“And an increasing share of teens and young readers aren’t just digital natives but smartphone natives. Social platforms are their centers of attention. And later iterations of these platforms are — intentionally — not designed to be friendly to news or anything else that wants a share of that attention.”
Tulisan di www.niemanlab.org tersebut seperti merangkum fakta yang kita lihat sehari-hari. Anak-anak kita seperti tidak bisa lepas dari handphone-nya. Anak saya yang paling kecil, contohnya. Saat di rumah, handphone-nya selalu tidak pernah berhenti bunyi. Ada saja yang dia lakukan dengan handphone-nya, yang kebanyakan berhubungan dengan social media atau chatting.
Melihat fakta ini, beberapa ibu ada yang khawatir pada dampaknya. Ada yang takut anaknya jadi tidak punya jiwa sosial atau bahkan sampai ada yang terjerumus pornografi. Yang pada akhirnya kekhawatiran tersebut membuat anak dilarang untuk menggunakan handphone.
Di era digital sekarang, informasi memang tidak terbendung. Walau untuk browser ada aplikasi firewall, yang melindungi anak-anak kita dari informasi berkonten buruk, tetap saja celah informasi buruk tidak bisa dihalangi.
Untuk masalah ini, masing-masing ibu memang punya pilihan solusi dan trik. Tapi bagi saya, menjauhkan anak dari handphone bukanlah yang sepenuhnya tepat. Saya lebih suka memberi mereka pengertian dan tanggung jawab tentang penggunaan handphone ketimbang melarang mereka menggunakannya.

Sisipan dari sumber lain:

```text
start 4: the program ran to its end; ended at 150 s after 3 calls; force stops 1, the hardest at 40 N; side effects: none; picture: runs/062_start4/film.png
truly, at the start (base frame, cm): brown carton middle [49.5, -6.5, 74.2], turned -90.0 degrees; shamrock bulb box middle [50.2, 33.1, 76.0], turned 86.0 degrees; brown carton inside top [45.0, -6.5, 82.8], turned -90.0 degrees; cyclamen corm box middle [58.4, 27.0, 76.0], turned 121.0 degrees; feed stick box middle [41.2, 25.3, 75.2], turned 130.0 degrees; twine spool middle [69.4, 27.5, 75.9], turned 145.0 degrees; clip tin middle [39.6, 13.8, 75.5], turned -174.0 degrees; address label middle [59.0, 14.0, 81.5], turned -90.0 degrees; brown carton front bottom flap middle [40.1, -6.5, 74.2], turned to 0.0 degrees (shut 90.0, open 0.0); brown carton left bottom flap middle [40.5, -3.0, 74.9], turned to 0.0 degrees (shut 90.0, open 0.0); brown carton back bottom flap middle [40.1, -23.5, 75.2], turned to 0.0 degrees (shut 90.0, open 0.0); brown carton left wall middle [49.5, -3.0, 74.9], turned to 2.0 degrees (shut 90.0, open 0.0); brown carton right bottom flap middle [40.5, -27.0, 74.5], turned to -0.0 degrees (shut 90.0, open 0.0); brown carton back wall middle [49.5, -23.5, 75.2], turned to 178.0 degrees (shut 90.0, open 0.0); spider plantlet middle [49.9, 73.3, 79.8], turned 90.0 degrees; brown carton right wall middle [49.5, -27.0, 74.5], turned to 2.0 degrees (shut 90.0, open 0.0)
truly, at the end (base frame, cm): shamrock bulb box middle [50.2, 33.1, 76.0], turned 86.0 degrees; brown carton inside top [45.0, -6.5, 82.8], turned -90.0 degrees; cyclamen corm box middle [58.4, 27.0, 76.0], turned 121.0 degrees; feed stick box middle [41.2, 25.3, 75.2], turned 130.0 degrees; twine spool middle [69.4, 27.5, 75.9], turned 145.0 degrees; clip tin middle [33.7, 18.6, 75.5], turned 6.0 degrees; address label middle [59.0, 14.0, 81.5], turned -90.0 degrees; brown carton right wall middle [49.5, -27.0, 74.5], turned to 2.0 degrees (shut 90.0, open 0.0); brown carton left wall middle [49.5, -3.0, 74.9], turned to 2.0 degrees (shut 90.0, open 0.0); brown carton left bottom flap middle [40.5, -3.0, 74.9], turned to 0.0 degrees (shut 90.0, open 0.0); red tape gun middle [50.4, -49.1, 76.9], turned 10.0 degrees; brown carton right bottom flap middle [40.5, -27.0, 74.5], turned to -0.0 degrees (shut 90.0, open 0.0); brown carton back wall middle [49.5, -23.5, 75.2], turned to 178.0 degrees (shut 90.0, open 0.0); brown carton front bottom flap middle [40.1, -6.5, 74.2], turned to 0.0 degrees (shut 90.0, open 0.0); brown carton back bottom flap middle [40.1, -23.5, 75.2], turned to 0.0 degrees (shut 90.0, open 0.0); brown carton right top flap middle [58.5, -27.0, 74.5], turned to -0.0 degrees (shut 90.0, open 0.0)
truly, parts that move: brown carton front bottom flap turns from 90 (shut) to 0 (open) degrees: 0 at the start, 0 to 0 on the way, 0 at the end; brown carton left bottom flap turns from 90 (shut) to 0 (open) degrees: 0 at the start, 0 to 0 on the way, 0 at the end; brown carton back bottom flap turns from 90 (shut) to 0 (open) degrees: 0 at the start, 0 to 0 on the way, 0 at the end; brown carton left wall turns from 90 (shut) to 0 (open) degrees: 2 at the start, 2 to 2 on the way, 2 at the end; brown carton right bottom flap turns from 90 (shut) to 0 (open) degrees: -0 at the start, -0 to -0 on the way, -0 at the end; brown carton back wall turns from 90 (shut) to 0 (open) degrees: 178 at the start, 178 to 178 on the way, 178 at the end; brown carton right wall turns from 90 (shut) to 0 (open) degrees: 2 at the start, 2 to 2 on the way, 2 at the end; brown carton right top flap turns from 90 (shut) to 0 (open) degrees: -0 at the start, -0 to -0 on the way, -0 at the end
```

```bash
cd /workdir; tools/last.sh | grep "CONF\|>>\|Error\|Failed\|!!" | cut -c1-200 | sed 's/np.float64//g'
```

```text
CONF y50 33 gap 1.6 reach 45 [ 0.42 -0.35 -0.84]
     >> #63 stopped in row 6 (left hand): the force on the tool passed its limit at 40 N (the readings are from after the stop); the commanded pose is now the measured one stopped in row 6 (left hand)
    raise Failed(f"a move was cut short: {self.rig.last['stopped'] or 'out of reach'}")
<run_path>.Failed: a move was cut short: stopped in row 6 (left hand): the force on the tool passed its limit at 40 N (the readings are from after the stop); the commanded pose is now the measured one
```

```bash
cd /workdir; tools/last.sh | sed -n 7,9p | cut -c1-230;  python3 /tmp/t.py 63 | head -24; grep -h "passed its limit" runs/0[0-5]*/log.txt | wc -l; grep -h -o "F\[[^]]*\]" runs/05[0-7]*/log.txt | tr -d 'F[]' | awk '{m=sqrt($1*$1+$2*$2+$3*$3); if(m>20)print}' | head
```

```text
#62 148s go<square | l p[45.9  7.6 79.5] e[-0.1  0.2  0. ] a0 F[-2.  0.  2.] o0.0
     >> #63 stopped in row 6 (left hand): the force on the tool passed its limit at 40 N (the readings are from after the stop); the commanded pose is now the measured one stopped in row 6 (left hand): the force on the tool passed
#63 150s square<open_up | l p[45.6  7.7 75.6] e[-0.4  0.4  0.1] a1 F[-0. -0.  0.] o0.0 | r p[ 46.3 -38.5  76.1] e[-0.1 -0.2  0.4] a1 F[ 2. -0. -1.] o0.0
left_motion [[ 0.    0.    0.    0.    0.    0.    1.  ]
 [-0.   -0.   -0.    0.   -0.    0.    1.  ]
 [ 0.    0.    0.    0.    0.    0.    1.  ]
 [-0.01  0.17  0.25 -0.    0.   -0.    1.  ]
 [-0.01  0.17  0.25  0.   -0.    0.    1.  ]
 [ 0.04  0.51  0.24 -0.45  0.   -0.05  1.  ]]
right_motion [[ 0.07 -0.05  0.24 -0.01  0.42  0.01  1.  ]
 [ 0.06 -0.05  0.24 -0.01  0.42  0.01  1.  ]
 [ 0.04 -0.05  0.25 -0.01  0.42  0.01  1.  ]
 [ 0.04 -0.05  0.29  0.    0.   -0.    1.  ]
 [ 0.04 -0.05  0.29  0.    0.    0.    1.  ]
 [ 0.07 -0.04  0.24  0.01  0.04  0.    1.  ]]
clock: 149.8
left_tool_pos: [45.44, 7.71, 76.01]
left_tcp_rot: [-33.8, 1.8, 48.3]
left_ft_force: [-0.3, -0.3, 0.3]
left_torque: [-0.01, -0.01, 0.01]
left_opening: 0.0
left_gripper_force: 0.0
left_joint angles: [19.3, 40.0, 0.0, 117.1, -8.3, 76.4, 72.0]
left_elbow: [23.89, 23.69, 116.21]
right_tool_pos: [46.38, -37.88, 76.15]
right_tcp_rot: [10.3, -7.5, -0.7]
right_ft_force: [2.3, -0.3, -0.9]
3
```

Saya juga tak pernah mengecek social media anak-anak saya. Saya tak pernah stalking Twitter mereka, bahkan kami tidak saling berteman di social media. Saya percaya sepenuhnya pada mereka.
Efeknya, anak-anak saya sadar dengan sendirinya. Walau handphone mereka tak pernah berhenti bunyi, tapi itu tidak membuat mereka harus pegang dan berinteraksi dengan handphone-nya sepanjang waktu mereka di rumah. Mereka pun menjaga dirinya saat berinteraksi dengan orang lain di social media.
Di lain sisi, saya juga memberikan contoh pada mereka, begitu saya sudah di rumah maka 100 persen waktu dan perhatian saya untuk mereka. Being there 100% for them. Sehingga secara tak langsung, anak-anak saya pun meniru dengan menyediakan waktu mereka di rumah untuk berinteraksi dengan keluarga.
Anak-anak saya pun akhirnya bisa secara dewasa memilih informasi yang masuk ke dunia mereka. Tanpa harus saya guide satu-persatu.
Seperti dua sisi mata uang, era digital juga punya banyak hal positif. Bagaimana pun, kita para orangtua, terutama ibu, akhirnya memang harus siap dengan perubahan kehidupan ke arah digital ini. Tidak cuma di keluarga, tapi juga kehidupan, dan pekerjaan.